Jonathan H. Watanabe, PharmD, PhD
, University of California Irvine, School of Pharmacy & Pharmaceutical Sciences, Irvine, CA, USA; Derjung M. Tarn, MD, PhD, University of California Los Angeles, David Geffen School of Medicine, Los Angeles, CA, USA; Jan D. Hirsch, PhD, University of California Irvine, School of Pharmacy & Pharmaceutical Sciences, Irvine, CA, USA

 

SUMMARY

The authors propose a framework that shapes goals based on patient values and shared decision making that is continuously refined by utilizing a population-based evidence assessment repository to achieve personalized care. While the framework described will be more easily implemented in an outpatient clinic for chronic disease treatment, components could be applied to inpatient settings depending on the scenario. As more discussion and information are completed and population-derived value assessment evidence is applied, the treatment options are reduced to the most effective for the particular patient. Treatment options tailored towards the patient’s needs would be guided by the clinician’s acumen and the evidence. It would also allow the discussion to proceed based on population-based value endpoints that were then tuned based on the individual’s characteristics and wishes.

 

Introduction

Patient-centered care entails delivering clinical services that incorporate individual patient preferences, concerns, and needs. It ensures that values of the patient inform all treatment decisions. Patient-centered care comprises a central component of recommendations on improving the US healthcare system in the National Academy of Medicine (formerly the Institute of Medicine) seminal consensus report, “Crossing the Quality Chasm.” The goal of patient-centered care is to empower patients to be informed decision makers by providing whole-person care that is both compassionate and empathetic.1 Improvements in clinical endpoints, as well as increases in patient engagement and self-management, have been demonstrated in studies examining the impact of patient-centered care.2,3

Equal in importance to incorporating the spectrum of patient preferences in the treatment paradigm is the necessity to consider evidence that is enriched by broader, diverse study populations with analytic endpoints that are valued from the patient perspective.
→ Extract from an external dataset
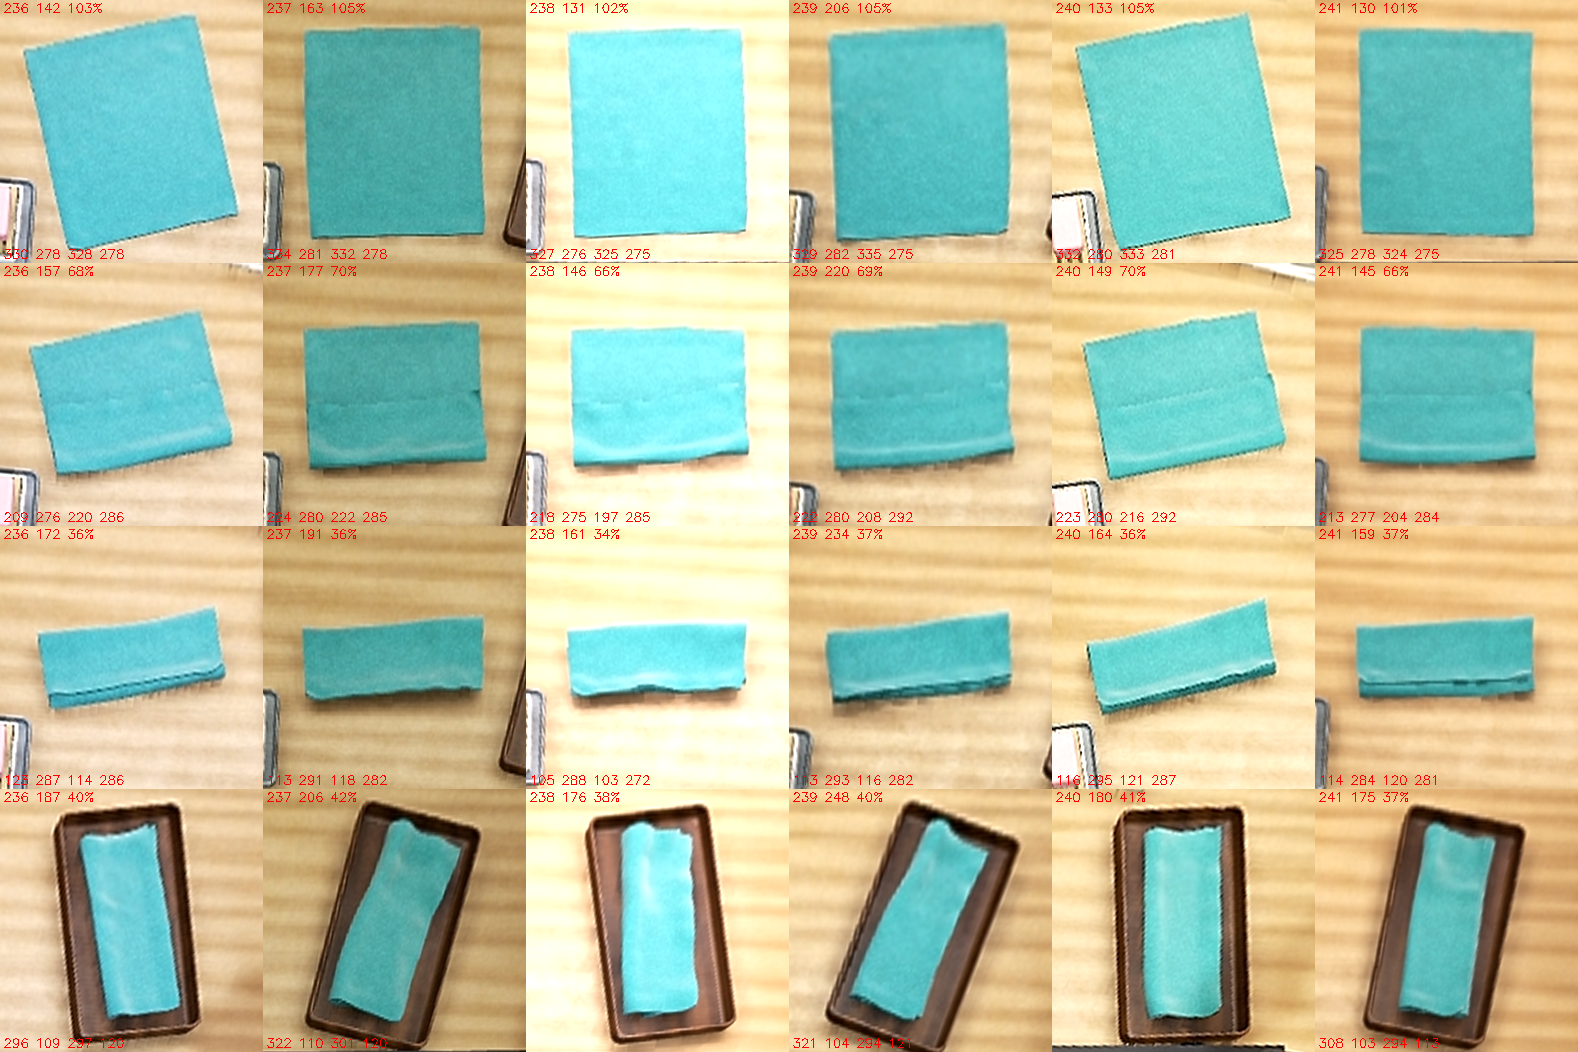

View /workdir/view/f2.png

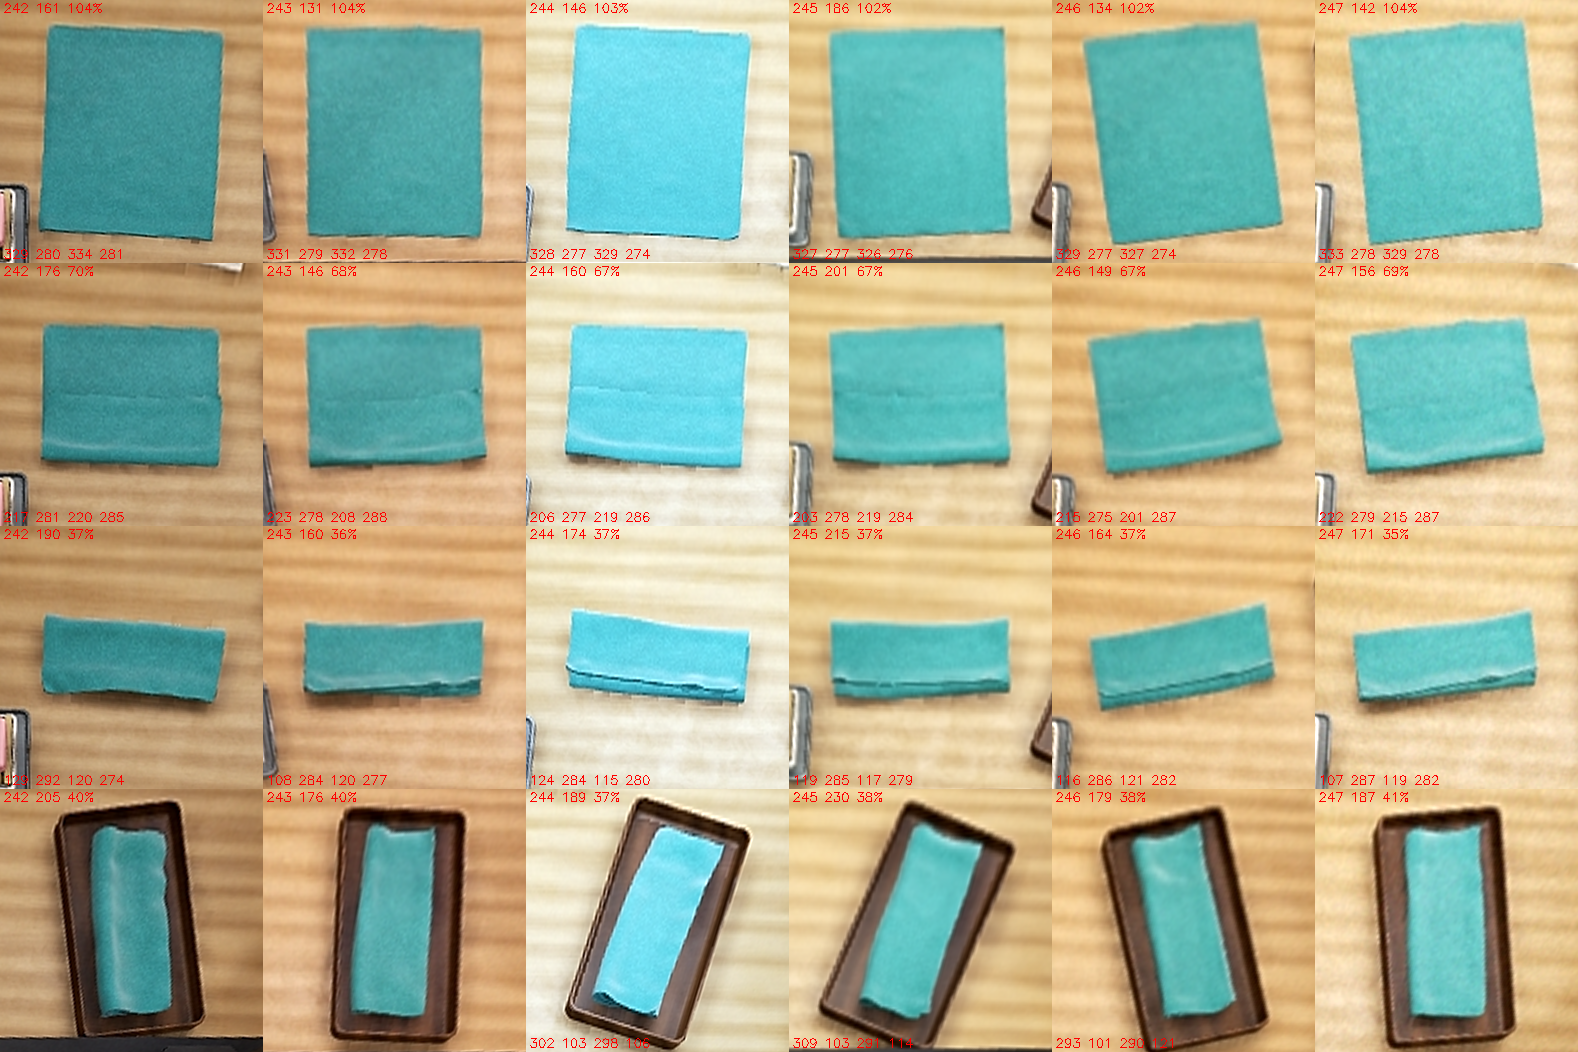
Juxtaposed to traditional randomized, clinical trial (RCT) data, population-based evidence sourced from real-world settings has been described as potentially more relevant, adaptable, efficient, diverse, and generalizable than RCTs. Given that traditional RCTs are generally constrained to highly specified treatment protocols for measurement of efficacy in narrow populations, large population-based, real-world studies may offer even more rich, diverse, and informative findings of how a treatment intervention will be expected to perform in actual clinical settings.4

To improve healthcare quality indicators in the United States, 2 activities must ensue. First, we must incorporate patient preferences in treatment considerations. Second, we must better apply population-based value assessments in formation of the patient care plan. To achieve the massive improvement that would move the United States closer to peer-developed nations for quality indicators, both activities must be coordinated with each other at the point of care for synergies to occur. Effectively coordinated, the process could transform healthcare by empowering patients, reducing uncertainty in clinical decision making, building efficiencies in the treatment selection process, and improving outcomes.

 

"The goal of patient-centered care is to empower patients to be informed decision makers by providing whole-person care that is both compassionate and empathetic."

 

Strengthening patient-centered care and achieving evidence-based outcomes entail bolstered application of population-derived value assessments at each step of the point-of-care visit and in follow-up care. Moreover, the massive shift to telehealth services during the COVID-19 pandemic has brought to light new challenges and new opportunities for utilizing technology to enhance patient-centered care.5 Many of these measures will likely remain after pandemic control is attained. The ability to receive additional patient-relevant information using web-based interfaces and increased adoption of secure video conference applications (eg, Zoom, Skype, Google Meet, Microsoft Teams) that facilitate sharing of important details can improve the experience for the clinician and the patient. This knowledge transmission will ultimately strengthen quality of care.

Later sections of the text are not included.